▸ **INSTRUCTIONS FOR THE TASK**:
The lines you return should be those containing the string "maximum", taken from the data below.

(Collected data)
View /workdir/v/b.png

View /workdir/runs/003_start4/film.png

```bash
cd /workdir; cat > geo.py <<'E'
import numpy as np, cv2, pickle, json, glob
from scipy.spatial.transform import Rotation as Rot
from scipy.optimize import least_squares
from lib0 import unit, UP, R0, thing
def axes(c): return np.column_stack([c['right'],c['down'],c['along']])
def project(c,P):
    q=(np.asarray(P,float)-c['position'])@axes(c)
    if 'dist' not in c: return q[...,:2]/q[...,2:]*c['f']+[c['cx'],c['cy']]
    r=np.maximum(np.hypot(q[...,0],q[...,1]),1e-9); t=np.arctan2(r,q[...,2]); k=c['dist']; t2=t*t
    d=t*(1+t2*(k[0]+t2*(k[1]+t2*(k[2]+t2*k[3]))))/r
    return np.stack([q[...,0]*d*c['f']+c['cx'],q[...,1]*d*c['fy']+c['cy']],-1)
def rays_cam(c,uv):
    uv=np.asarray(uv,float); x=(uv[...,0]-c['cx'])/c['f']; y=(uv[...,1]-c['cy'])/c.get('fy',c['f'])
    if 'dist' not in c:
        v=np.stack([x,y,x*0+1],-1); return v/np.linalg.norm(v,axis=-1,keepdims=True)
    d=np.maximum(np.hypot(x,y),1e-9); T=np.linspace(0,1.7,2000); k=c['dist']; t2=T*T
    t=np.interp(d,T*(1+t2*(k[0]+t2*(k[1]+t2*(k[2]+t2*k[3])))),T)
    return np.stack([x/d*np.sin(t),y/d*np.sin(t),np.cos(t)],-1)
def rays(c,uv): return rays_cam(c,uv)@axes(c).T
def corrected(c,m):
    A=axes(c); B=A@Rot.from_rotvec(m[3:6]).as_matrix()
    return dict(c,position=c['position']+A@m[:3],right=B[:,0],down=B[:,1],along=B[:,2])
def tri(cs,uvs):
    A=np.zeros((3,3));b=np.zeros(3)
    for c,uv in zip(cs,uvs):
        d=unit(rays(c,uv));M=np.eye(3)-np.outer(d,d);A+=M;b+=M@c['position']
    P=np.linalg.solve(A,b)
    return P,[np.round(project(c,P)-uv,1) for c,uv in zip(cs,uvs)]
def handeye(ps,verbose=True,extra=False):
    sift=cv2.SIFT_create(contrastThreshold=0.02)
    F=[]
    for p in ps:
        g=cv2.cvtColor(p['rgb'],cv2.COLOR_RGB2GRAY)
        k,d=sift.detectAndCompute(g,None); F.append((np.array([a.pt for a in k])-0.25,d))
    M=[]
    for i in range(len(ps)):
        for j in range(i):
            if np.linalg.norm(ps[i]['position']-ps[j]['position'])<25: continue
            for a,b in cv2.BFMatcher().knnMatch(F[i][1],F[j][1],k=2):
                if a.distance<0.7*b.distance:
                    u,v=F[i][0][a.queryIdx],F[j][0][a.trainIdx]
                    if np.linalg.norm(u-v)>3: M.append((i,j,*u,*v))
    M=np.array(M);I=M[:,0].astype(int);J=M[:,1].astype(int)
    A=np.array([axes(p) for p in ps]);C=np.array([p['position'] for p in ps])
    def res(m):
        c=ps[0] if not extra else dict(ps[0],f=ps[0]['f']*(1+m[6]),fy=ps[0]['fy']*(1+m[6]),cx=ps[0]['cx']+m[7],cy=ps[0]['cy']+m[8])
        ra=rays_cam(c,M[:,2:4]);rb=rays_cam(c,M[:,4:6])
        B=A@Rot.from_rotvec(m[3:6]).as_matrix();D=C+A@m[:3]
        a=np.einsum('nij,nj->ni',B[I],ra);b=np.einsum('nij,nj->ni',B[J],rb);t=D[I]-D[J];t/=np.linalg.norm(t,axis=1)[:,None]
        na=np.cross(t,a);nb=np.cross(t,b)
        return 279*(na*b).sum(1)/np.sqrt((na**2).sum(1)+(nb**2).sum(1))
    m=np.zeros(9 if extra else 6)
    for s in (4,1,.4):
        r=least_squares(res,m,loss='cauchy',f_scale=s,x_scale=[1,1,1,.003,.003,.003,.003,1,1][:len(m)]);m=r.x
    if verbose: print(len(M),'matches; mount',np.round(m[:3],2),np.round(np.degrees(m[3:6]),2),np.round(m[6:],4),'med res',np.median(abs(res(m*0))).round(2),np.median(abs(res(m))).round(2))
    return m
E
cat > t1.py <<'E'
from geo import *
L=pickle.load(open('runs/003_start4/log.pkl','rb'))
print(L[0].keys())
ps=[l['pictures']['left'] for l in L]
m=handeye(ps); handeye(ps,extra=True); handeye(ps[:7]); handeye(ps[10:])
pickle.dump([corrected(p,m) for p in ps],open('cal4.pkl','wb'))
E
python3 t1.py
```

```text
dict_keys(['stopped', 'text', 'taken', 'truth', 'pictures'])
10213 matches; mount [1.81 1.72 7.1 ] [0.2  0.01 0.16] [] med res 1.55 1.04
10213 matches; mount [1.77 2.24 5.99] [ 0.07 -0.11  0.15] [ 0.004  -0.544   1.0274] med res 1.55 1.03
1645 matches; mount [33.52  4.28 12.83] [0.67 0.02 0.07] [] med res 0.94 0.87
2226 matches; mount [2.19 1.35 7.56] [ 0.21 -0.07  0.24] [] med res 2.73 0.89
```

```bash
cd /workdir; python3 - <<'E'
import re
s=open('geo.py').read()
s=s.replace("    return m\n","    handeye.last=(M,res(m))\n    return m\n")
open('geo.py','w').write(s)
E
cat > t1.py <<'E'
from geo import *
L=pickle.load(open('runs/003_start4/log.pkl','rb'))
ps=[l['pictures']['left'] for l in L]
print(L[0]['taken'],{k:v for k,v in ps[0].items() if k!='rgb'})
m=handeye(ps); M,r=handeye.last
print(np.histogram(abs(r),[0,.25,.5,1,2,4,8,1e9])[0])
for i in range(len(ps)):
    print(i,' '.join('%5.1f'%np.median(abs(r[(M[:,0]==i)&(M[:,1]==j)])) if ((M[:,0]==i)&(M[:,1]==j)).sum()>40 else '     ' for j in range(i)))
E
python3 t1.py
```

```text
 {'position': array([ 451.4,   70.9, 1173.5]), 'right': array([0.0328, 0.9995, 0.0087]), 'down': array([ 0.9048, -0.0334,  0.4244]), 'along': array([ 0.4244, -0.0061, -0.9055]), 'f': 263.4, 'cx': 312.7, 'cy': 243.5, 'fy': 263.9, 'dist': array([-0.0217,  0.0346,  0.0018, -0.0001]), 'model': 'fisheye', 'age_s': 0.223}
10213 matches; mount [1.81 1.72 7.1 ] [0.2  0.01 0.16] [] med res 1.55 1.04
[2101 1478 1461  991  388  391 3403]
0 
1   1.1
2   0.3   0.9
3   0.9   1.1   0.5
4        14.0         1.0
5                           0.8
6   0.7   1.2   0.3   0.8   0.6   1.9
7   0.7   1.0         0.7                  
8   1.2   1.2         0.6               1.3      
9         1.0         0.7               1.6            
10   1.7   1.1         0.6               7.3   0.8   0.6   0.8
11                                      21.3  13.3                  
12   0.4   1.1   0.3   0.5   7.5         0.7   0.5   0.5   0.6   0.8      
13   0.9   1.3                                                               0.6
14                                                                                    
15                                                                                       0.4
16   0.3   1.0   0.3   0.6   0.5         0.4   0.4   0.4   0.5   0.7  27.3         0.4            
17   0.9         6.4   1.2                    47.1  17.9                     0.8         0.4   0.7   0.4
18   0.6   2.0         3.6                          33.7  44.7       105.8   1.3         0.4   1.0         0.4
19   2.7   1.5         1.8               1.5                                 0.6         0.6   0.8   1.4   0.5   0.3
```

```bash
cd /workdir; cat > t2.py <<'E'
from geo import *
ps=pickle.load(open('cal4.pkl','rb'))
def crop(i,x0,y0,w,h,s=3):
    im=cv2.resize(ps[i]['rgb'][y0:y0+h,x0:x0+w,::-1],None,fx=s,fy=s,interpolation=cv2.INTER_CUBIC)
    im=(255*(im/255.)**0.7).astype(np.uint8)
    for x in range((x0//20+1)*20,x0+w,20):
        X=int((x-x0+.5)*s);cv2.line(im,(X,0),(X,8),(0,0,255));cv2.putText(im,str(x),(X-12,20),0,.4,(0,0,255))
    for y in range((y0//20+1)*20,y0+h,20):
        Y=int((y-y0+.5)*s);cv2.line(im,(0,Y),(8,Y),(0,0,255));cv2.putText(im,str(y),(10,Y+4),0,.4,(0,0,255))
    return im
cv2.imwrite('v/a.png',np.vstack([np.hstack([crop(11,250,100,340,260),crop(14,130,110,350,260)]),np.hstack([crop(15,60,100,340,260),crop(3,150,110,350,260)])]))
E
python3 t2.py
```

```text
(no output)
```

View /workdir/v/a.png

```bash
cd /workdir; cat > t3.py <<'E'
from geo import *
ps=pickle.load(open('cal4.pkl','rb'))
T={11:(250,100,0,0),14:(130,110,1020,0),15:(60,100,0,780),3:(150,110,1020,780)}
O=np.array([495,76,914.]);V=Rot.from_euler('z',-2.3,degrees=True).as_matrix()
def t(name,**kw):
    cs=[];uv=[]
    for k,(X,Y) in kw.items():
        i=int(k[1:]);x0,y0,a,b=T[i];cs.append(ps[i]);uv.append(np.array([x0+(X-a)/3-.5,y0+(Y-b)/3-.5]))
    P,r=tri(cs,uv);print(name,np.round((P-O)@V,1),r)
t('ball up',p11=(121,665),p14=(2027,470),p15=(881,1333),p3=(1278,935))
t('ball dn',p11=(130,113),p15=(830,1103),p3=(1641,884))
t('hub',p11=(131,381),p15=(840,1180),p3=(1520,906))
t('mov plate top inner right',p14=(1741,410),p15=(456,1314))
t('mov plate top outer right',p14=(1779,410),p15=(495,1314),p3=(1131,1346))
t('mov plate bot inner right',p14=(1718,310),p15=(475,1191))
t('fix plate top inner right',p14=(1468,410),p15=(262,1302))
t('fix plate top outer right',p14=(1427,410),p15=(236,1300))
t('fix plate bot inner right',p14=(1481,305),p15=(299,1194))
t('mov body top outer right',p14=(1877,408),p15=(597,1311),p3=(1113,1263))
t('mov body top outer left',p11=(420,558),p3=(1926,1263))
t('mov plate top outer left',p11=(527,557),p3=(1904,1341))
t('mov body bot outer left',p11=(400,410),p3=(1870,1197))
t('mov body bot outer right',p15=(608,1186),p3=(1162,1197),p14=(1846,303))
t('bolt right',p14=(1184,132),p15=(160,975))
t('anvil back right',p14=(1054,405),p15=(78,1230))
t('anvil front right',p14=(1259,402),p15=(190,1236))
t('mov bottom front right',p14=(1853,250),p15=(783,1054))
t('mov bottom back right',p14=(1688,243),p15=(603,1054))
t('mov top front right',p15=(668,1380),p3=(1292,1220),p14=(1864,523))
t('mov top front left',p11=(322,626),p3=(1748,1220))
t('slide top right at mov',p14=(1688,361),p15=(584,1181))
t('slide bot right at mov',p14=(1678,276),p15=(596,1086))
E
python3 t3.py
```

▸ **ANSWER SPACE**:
    r=np.maximum(np.hypot(q[...,0],q[...,1]),1e-9); t=np.arctan2(r,q[...,2]); k=c['dist']; t2=t*t
    d=np.maximum(np.hypot(x,y),1e-9); T=np.linspace(0,1.7,2000); k=c['dist']; t2=T*T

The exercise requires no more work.